Department of Clinical Pharmacy, University of Tennessee, Room 328, 881 Madison Ave., Memphis, TN 38163, USA.
Drug Metab Dispos. 2012 Aug;40(8):1487-94. doi: 10.1124/dmd.112.045799. Epub 2012 May 4.
The in vivo drug-drug interaction (DDI) risks associated with cytochrome P450 inhibitors that have circulating inhibitory metabolites cannot be accurately predicted by conventional in vitro-based methods. A novel approach, in vivo information-guided prediction (IVIP), was recently introduced for CYP3A- and CYP2D6-mediated DDIs. This technique should be applicable to the prediction of DDIs involving other important cytochrome P450 metabolic pathways. Therefore, the aims of this study were to extend the IVIP approach to CYP2C9-mediated DDIs and evaluate the IVIP approach for predicting DDIs associated with inhibitory metabolites. The analysis was based on data from reported DDIs in the literature.

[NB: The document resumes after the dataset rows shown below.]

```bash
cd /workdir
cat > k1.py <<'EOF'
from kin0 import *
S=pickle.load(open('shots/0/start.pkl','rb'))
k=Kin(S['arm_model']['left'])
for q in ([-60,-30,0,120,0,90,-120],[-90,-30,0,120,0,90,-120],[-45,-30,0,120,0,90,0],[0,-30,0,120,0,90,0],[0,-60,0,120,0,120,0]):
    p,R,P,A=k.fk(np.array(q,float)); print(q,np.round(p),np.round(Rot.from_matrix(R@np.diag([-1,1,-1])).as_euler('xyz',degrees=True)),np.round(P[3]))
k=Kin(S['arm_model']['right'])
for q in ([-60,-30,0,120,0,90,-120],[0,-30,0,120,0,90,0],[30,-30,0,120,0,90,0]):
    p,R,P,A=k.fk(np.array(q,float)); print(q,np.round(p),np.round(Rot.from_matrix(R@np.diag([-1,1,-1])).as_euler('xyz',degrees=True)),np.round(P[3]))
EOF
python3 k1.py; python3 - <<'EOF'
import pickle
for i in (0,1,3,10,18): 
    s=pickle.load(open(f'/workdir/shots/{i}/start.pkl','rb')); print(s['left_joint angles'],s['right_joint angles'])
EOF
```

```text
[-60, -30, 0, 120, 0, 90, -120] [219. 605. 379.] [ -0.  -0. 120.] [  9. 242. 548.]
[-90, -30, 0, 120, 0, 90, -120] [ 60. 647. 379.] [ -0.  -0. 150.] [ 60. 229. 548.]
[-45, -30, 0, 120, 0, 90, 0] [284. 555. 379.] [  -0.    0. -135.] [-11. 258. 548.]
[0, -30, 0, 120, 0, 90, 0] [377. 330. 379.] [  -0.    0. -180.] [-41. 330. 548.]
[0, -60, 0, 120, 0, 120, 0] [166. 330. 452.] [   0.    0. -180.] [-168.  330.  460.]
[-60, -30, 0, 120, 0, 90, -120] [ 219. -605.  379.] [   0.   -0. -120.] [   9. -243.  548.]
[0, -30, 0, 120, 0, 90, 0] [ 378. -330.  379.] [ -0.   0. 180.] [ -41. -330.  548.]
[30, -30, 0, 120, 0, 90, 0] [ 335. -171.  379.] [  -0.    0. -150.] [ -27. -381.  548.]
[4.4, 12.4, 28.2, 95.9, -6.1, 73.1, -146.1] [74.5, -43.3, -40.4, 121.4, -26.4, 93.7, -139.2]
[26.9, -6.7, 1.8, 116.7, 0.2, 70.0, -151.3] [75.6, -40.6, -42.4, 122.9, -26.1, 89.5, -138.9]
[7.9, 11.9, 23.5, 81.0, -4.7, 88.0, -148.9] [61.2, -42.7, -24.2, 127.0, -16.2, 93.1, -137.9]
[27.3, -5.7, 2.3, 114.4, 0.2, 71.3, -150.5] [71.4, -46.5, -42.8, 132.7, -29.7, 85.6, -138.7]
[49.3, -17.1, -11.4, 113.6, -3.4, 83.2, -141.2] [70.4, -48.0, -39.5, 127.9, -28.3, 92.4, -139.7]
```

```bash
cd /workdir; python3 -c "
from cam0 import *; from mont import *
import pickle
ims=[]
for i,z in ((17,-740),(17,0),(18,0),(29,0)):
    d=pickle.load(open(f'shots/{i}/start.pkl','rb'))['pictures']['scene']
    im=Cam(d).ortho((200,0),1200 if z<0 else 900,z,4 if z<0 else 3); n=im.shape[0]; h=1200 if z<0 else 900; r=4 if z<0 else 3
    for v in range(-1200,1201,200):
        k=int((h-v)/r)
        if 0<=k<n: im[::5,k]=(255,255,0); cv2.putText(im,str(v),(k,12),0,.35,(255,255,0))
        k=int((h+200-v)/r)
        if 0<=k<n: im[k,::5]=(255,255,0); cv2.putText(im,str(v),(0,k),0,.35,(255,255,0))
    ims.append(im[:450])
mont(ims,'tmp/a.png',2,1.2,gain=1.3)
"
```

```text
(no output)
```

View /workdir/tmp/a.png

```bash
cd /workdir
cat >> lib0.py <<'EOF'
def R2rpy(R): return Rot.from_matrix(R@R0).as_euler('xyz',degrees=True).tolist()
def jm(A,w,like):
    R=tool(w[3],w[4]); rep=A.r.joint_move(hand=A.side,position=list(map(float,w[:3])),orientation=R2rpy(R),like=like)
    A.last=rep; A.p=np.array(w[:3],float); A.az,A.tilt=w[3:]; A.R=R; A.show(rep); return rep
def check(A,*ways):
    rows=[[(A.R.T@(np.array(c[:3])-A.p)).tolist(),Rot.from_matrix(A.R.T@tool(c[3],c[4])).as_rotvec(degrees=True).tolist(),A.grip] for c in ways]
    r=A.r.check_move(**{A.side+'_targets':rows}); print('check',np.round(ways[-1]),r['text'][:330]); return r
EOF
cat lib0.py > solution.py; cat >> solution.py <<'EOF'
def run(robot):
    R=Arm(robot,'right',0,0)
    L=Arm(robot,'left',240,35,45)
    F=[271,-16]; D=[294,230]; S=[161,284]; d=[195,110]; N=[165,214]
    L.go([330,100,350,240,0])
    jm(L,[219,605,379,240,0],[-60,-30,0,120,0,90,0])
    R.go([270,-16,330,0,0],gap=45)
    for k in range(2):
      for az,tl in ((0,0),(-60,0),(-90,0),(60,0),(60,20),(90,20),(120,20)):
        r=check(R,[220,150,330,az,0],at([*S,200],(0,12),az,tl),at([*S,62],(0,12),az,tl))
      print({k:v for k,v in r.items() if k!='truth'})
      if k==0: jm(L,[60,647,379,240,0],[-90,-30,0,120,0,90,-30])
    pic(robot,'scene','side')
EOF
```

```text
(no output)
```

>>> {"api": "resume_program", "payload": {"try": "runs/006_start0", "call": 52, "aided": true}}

The IVIP approach was modified and extended to CYP2C9-mediated DDIs. Thereafter, the IVIP approach was evaluated for predicting the DDI risks of various inhibitors with inhibitory metabolites. Although the data on CYP2C9-mediated DDIs were limited compared with those for CYP3A- and CYP2D6-mediated DDIs, the modified IVIP approach successfully predicted CYP2C9-mediated DDIs. For the external validation set, the prediction accuracy for area under the plasma concentration-time curve (AUC) ratios ranged from 70 to 125%. The accuracy (75-128%) of the IVIP approach in predicting DDI risks of inhibitors with circulating inhibitory metabolites was more accurate than in vitro-based methods (28-805%). The IVIP model accommodates important confounding factors in the prediction of DDIs, which are difficult to handle using in vitro-based methods. In conclusion, the IVIP approach could be used to predict CYP2C9-mediated DDIs and is easily modified to incorporate the additive effect of circulating inhibitory metabolites.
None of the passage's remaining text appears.